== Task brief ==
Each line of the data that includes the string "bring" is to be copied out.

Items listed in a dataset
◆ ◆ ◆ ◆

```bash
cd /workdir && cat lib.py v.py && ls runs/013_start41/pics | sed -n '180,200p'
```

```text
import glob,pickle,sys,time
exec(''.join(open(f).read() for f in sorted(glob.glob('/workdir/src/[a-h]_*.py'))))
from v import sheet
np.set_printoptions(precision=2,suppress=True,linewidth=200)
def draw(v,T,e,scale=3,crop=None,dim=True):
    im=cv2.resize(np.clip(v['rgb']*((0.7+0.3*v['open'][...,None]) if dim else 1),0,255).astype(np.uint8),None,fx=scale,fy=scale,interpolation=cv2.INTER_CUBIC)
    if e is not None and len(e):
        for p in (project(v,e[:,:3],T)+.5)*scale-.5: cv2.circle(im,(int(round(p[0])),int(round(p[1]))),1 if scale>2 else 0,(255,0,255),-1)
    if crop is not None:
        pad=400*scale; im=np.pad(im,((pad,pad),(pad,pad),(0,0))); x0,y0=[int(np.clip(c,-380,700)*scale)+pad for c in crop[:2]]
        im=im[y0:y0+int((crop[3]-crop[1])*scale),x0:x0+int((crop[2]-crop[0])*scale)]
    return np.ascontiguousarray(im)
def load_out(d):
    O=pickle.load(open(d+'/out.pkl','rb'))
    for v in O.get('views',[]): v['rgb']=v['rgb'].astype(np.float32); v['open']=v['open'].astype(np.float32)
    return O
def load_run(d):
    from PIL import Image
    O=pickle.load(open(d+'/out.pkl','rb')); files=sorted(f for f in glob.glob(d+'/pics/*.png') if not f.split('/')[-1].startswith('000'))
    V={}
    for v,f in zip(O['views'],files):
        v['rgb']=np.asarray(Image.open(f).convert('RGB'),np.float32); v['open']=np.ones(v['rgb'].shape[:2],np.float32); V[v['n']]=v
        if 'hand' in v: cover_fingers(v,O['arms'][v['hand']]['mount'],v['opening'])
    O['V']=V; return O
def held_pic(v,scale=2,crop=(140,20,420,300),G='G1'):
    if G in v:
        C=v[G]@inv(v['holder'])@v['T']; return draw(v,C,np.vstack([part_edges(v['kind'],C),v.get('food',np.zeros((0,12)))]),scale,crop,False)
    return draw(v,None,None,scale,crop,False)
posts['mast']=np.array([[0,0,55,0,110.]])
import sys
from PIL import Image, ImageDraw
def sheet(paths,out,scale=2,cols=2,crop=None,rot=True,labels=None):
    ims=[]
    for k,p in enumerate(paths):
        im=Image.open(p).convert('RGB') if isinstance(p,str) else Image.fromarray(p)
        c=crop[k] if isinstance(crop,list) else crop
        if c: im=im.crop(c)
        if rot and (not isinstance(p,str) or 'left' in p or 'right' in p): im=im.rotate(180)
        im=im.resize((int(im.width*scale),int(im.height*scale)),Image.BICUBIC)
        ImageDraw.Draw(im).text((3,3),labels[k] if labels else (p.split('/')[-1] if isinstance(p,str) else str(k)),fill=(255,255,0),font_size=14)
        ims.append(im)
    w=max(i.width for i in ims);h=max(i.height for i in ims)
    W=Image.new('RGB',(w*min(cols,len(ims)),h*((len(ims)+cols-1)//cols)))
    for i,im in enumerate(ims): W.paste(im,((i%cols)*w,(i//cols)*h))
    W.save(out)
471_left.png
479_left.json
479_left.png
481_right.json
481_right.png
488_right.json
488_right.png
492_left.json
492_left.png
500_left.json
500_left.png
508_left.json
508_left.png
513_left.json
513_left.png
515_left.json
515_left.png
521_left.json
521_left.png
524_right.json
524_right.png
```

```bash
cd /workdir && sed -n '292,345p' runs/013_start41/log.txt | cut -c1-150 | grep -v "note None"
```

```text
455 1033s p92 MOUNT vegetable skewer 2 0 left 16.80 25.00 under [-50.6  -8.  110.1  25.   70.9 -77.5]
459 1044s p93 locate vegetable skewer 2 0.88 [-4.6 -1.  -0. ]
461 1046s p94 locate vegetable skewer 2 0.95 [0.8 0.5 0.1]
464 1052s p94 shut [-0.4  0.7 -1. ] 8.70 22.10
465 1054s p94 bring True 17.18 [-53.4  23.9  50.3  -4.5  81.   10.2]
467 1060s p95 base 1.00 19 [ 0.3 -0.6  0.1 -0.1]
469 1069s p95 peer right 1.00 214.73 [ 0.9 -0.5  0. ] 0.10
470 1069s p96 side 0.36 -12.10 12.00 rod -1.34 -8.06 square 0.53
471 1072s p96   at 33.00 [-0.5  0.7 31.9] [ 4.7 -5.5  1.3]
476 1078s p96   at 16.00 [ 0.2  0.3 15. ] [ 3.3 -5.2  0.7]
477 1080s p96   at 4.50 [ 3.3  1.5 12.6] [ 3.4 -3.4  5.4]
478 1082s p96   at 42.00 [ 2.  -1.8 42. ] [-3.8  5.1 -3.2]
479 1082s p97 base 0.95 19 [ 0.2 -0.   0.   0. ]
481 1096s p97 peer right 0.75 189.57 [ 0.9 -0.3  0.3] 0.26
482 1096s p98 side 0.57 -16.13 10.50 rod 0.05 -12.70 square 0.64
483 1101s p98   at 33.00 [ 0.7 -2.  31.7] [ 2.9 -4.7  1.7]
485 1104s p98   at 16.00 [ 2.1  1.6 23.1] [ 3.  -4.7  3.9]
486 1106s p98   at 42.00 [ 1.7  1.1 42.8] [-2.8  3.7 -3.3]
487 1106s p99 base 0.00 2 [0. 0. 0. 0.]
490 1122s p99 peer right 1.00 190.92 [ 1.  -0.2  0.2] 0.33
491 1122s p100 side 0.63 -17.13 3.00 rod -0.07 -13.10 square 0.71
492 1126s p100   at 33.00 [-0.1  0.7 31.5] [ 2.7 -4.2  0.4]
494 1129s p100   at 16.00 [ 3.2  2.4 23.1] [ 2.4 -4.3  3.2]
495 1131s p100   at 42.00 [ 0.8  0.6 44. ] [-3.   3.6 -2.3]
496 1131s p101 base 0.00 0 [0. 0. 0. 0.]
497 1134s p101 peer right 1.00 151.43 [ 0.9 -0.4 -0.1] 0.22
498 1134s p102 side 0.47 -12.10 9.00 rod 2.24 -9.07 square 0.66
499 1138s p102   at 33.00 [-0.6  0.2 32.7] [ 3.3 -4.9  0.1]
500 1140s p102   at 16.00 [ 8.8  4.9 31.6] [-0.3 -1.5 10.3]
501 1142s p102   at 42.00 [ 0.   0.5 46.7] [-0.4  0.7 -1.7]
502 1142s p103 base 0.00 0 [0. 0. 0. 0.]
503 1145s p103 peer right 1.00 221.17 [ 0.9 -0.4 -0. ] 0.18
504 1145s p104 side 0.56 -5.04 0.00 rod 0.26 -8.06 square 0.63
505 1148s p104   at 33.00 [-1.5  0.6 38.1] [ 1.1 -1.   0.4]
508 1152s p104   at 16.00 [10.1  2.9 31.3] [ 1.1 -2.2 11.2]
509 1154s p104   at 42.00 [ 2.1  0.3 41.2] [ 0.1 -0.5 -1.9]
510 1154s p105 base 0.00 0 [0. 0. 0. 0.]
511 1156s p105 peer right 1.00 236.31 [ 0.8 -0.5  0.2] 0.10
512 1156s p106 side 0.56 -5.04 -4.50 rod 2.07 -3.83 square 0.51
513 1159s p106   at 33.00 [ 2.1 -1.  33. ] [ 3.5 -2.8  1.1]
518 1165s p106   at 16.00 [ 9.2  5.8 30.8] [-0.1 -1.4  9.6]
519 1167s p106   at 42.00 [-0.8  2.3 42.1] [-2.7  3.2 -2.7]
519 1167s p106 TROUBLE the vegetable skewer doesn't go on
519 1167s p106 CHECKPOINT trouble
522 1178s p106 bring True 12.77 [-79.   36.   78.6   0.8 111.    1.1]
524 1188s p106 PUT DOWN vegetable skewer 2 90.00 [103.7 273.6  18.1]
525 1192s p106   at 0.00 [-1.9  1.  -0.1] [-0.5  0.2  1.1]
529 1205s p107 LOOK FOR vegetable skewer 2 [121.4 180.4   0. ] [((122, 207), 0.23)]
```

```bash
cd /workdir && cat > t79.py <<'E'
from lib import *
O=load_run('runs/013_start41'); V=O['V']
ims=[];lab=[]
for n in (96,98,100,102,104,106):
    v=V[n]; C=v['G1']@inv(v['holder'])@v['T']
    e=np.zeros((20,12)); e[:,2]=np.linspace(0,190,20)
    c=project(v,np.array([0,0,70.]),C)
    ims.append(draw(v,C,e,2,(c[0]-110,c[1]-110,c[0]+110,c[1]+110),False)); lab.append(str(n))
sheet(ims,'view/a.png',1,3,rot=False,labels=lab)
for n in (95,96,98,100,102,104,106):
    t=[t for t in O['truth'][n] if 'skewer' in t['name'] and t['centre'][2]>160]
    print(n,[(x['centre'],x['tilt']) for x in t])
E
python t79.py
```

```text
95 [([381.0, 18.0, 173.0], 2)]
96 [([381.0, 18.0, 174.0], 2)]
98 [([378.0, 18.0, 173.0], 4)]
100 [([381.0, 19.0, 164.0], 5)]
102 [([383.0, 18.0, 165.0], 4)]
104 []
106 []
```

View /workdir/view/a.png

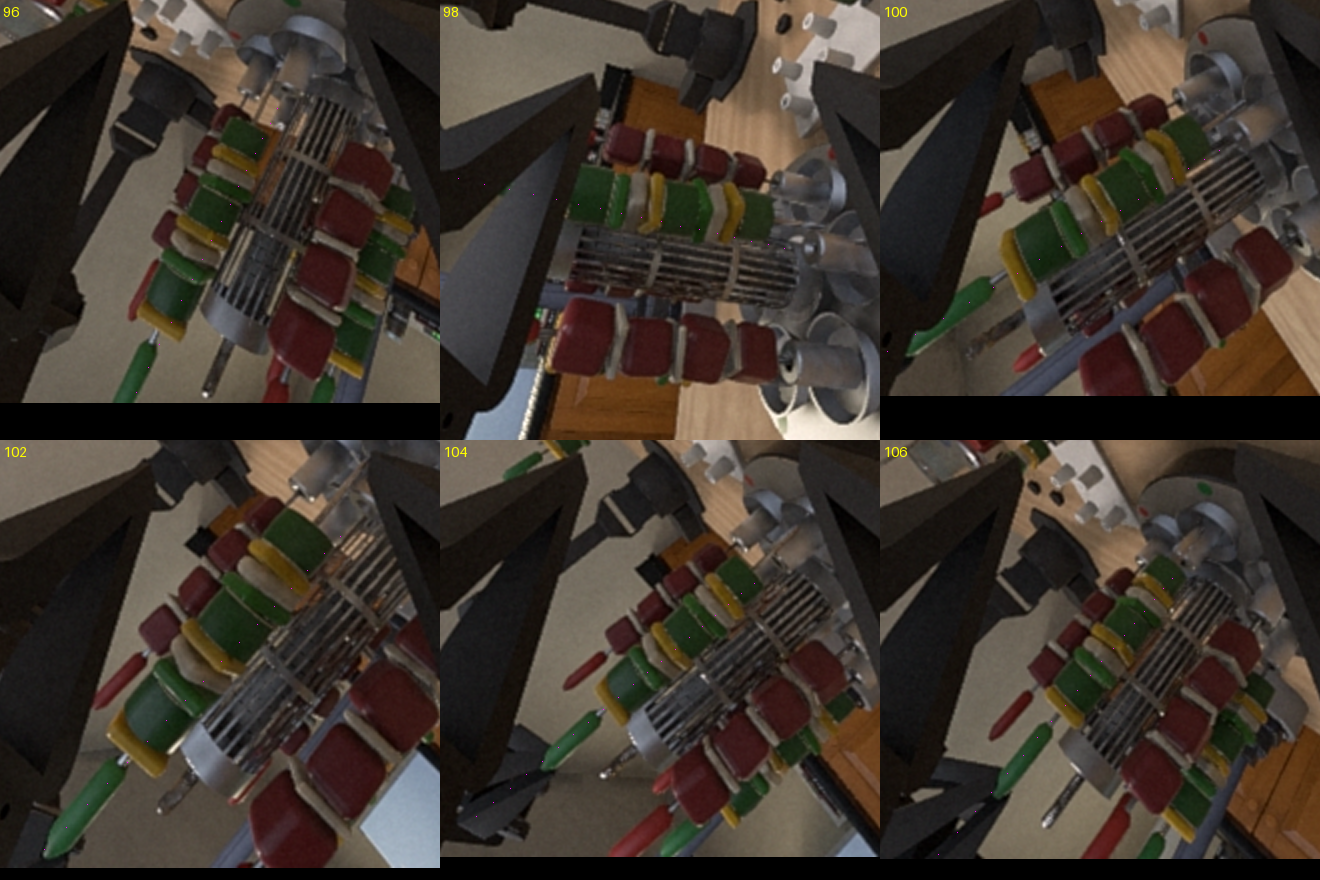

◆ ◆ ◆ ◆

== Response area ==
465 1054s p94 bring True 17.18 [-53.4  23.9  50.3  -4.5  81.   10.2]
522 1178s p106 bring True 12.77 [-79.   36.   78.6   0.8 111.    1.1]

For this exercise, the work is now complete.